By plane, it is viewed as a massive land art piece composed of white sheets, reminiscent of Christo’s wrappings. Hence the term “lençóis maranhenses,” meaning “sheets of Maranhão,” used to describe these faux fabrics that seem to dry in the sun while their folds, shaped by the wind, create the typical arabesques of sandy deserts. Except that this desert has a unique feature that no other can boast: under the seasonal accumulation of rain, a fleeting river of diamonds emerges in the form of “lagoas,” lagoons that alternate between emerald and crystalline. In this astonishing desert stretched across seventy kilometers of coastline in the northern Nordeste region, up to 1,600 millimeters of rain falls annually, more than in Glasgow, Scotland, for example. These rains, concentrated from January to June, gradually transform the landscape month by month: between each dune, clay depressions fill with freshwater. Thus, at the end of the rainy season, one observes a landscape that is undoubtedly among the most spectacular in the country. From dolines that can reach up to a hundred meters in diameter and several meters in depth, with curves so perfect they recall the sensual shapes of Brasília’s public buildings designed by architect Oscar Niemeyer.
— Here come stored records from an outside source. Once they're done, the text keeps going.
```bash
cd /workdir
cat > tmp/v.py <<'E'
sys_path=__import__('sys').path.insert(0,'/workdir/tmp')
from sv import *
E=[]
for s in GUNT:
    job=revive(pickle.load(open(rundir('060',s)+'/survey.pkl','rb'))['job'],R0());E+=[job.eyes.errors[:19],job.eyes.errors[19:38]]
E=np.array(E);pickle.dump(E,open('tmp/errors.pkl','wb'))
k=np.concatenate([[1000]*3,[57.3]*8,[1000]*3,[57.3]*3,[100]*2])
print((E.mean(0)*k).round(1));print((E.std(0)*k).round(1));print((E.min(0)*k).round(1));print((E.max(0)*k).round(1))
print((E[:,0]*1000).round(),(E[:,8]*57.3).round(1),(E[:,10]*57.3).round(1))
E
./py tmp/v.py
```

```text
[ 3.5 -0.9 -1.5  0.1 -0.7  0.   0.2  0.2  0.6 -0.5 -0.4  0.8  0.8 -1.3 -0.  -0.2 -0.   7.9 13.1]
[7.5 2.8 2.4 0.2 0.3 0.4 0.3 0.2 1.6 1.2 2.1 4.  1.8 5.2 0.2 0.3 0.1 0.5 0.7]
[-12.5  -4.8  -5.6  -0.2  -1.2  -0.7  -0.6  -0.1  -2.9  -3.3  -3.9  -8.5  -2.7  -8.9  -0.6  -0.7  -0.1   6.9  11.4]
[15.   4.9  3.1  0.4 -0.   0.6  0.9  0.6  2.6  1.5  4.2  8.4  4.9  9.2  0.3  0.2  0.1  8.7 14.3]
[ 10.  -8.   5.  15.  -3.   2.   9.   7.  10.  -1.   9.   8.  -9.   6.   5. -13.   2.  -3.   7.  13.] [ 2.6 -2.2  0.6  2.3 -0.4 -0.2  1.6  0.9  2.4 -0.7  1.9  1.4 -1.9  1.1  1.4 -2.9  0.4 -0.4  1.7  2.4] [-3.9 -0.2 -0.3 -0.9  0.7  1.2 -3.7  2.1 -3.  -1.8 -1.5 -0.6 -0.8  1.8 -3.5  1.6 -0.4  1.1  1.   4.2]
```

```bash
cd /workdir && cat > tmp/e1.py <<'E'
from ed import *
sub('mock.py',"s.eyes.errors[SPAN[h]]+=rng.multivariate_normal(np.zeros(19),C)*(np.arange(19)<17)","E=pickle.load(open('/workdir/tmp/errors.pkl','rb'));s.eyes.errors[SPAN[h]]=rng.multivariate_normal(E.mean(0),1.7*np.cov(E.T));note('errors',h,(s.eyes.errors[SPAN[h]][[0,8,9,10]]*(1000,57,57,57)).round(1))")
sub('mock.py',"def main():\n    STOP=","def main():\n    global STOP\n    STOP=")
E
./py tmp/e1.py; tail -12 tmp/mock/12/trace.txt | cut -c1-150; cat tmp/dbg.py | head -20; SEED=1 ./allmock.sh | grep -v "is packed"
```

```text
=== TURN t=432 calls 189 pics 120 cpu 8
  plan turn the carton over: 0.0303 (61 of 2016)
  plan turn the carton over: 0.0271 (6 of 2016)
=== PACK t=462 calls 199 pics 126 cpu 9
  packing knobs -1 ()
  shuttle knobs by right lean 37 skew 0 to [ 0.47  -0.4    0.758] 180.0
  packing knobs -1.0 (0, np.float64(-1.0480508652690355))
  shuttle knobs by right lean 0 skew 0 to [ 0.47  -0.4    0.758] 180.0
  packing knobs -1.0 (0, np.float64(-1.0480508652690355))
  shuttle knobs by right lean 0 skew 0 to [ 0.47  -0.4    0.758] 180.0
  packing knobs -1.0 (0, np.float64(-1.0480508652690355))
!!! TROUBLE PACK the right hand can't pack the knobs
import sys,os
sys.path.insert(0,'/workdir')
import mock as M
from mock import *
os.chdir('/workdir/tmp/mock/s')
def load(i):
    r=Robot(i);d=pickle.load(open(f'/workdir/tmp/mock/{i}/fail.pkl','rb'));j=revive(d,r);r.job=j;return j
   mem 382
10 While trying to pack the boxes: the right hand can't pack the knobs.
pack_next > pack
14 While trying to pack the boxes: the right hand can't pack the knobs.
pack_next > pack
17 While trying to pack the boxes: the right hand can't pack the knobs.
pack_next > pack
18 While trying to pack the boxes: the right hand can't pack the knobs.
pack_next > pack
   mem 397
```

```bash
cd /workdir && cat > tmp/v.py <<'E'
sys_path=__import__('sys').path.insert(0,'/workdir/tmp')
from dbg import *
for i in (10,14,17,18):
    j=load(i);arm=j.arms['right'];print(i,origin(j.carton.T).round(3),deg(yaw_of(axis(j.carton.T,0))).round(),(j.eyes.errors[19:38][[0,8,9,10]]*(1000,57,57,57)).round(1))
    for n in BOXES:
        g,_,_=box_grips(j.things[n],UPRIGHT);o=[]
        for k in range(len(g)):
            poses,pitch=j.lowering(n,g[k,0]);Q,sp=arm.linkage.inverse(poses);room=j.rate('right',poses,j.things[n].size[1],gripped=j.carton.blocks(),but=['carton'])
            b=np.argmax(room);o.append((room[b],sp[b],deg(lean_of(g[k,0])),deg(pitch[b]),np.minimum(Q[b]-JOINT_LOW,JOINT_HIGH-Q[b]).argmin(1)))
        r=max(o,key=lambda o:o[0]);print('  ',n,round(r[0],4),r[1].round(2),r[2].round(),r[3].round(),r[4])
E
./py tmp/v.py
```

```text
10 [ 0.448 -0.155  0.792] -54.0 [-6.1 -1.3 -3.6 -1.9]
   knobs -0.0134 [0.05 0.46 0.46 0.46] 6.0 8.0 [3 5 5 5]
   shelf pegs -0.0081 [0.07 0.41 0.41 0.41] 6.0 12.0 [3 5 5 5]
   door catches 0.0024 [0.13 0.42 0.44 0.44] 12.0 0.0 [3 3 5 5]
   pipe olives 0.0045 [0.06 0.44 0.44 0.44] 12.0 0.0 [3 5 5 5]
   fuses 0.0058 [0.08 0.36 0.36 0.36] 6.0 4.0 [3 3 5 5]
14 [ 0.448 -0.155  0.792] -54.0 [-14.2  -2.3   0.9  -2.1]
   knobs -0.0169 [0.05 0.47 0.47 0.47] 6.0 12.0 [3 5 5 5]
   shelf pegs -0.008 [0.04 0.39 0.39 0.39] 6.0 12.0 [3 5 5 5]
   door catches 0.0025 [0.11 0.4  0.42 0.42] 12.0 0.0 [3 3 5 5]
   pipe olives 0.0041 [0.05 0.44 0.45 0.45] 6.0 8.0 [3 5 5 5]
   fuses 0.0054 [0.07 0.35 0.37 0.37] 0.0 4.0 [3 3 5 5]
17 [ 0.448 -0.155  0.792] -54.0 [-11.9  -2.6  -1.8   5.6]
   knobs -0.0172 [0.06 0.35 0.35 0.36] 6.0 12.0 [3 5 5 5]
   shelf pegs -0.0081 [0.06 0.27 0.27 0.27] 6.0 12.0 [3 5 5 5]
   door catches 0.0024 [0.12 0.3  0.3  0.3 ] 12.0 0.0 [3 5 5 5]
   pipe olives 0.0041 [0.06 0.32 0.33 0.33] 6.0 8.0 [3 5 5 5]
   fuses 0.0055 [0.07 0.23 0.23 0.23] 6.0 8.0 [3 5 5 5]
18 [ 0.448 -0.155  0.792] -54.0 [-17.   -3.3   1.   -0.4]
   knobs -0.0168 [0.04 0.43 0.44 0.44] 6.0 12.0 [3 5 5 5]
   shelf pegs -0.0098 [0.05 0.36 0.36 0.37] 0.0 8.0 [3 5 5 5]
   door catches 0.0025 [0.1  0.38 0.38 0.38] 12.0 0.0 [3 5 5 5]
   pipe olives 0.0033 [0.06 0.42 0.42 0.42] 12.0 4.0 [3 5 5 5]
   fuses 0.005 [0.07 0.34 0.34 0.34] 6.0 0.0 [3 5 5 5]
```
But this is a landscape to be wary of. When it doesn’t rain, temperatures can soar to forty degrees Celsius and, in this reflective sand universe, can be quite overwhelming. Indeed, the panorama is so astonishing it can be mind-boggling.
Paradisiacal beaches in the middle of the desert, a cross between the Maldives and the Sahara, how is this possible? This phenomenon is due to the alluvium of the Parnaíba River, which separates the states of Maranhão and Piauí to the south. Carried to the Atlantic Ocean, it has been pushed by tides towards the beach for 10,000 years and then by trade winds inland. Upon encountering the first obstacle, the grains accumulate to form a dune. All that’s needed is rain to turn the clay intervals into pools.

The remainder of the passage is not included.